Rhiannon Goulding encourages us to warmly welcome the ‘outsider’, and patiently show God’s love
A worship leader I know once told me that, in her teens, coping with the effects of a difficult childhood, she longed to be in a band. When a friend introduced her to a church band without a worship leader, she offered her singing voice immediately. As a result, for several years this Christian band had a non-Christian worship leader, until at last she heard the call of Jesus in her life. What drew her in was the fact that she felt she belonged in that worshipping community, and gradually she began to listen more and more closely to the message being preached, taught, sung and lived around her.
As the Bible says: “Consequently, you are no longer foreigners and strangers, but fellow citizens with God’s people and also members of his household” (Ephesians 2:19).
‘Pretending’ before belonging
We spent a long time settling our foster children into our family. One of them, who loved dressing-up games and playing ‘pretend’, slid over to me in the kitchen one day. He was wearing a Spider-Man outfit and had paper plates tied to his feet (no, me neither), and said: “Can we pretend you’re my mum?”
‘Pretend’ sounds so temporary, so much like play-acting. And yet those were the only terms on which he could cope with the idea of ‘another mum’.
The same child once ran up to my dad, jumped onto his lap, and said: “Will you be my grandad for now?” That simple sentence carried so much weight. It told us how much he was craving belonging, but for a child who had already experienced too much change and insecurity, ‘for now’ was all he could contemplate.

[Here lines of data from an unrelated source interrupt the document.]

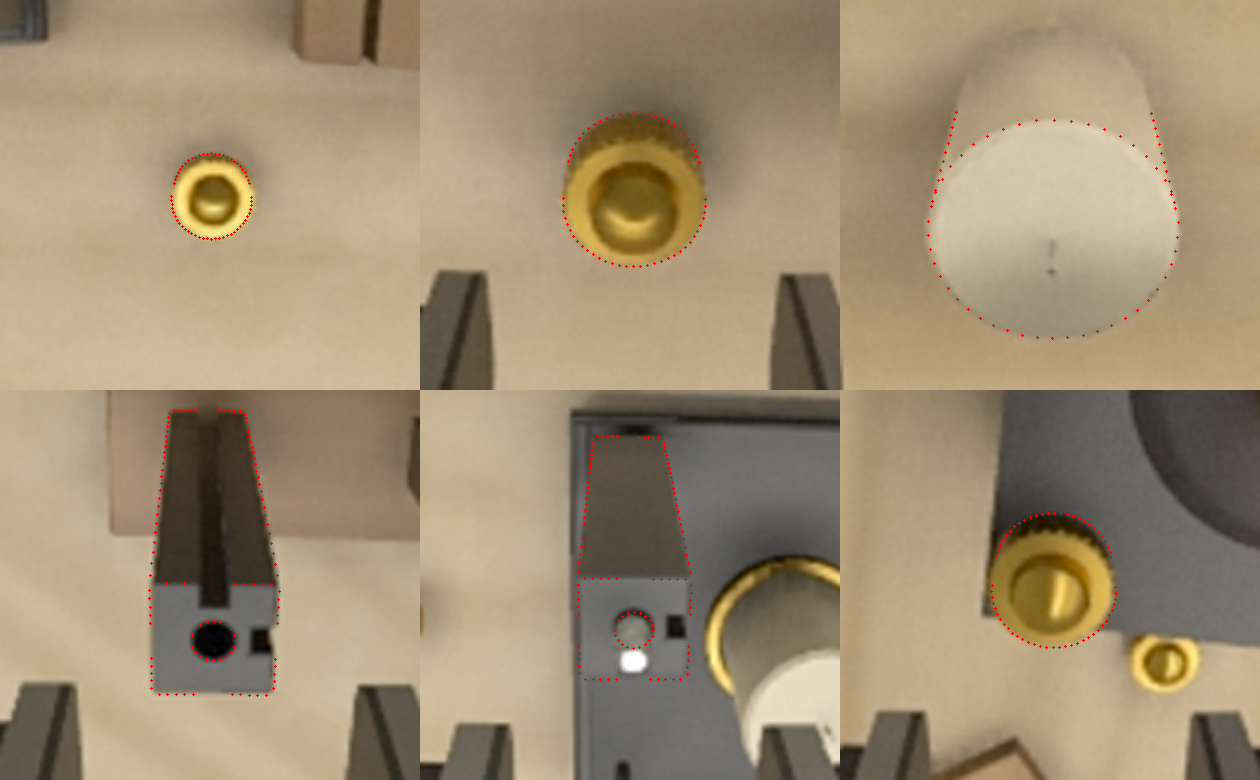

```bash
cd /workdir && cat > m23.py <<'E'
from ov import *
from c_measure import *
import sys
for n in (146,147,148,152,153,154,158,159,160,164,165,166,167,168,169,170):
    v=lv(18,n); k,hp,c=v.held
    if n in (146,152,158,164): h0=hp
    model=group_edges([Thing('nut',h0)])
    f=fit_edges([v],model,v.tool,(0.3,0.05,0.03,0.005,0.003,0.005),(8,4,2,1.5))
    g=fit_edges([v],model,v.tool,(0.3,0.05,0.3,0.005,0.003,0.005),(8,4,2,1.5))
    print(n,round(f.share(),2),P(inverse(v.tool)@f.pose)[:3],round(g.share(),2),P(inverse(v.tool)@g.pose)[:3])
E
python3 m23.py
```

It took far, far longer for our foster kids to learn that they were fully accepted into the family, and that they had found their forever home.
It’s often the same for us: perhaps we didn’t grow up in a believing family, or maybe we had faith as a child and grew away from it. When we feel estranged from God, outside the love of Jesus, it can take a long time for us to tentatively try out relying on that love. Being accepted into a church family can be the way back to God – provided no one is asking too much of us to begin with. Belonging is the soil in which faith grows.
Letting people in
Recently we had some bigger windows put into our church; now people passing by can see right into the church. I had hoped that people might be curious about what goes on: perhaps we’d get people inquiring about church and faith. No. What we did get was a gang of boys rapping on the windows.
They were quite a big group, all dressed in black, and their language was colourful to say the least. But I went out and chatted to them, and explained that the church was very quiet at that moment, because people were listening to a talk – but if they came back in five minutes, we’d be having drinks and biscuits and they’d be welcome to join us.
Belonging is the soil in which faith grows
Sure enough, after five minutes they were back, waiting on the other side of the road. I called them over, and explained that there were quite a lot of elderly people inside, so I’d be grateful if they didn’t rush about or knock into anyone. But there was squash, tea, coffee and biscuits (I turned a blind eye to the handful one of them stuffed in his pocket). They sat at a table, and a couple of our church members chatted to them. When I saw the boys were getting fidgety, I went over and said: “Lads, I need to get out a lot of tables and chairs for another group that’s meeting this afternoon. Any chance you could help me?”
They helped, very willingly, setting up tables and moving chairs as if they did it every week. When people started to leave, we thanked them for all their help, and waved them off with everyone else. They left – and then one of them turned back. He came up to me and whispered: “Thank you for letting us in, Miss.”
We don’t know if they’ll be back, but we’ll keep an eye out for them. They came and they stayed, and not just for what they could get. Sometimes that’s just the beginning. Sometimes we have to fling open the doors and windows, and say: “Yes, you can belong here,” long before people are ready to open their hearts to belief.
Believing they belong
It isn’t surprising that people who have been hurt and confused by life, or who have never properly heard the message of God’s love, find it hard to even approach belief. In our family we had to build trust among our foster children, go on showing them love, faithfulness and acceptance, until at last they believed they belonged with us, and that our home was their home, too.
Let’s go on opening the doors to our churches to the ‘other’ people – the people who don’t look, talk or act like us. Let’s go on welcoming the outsiders in, offering them fellowship and belonging in the warm heart of God’s family.
“And you also are among those Gentiles who are called to belong to Jesus Christ” (Romans 1:6).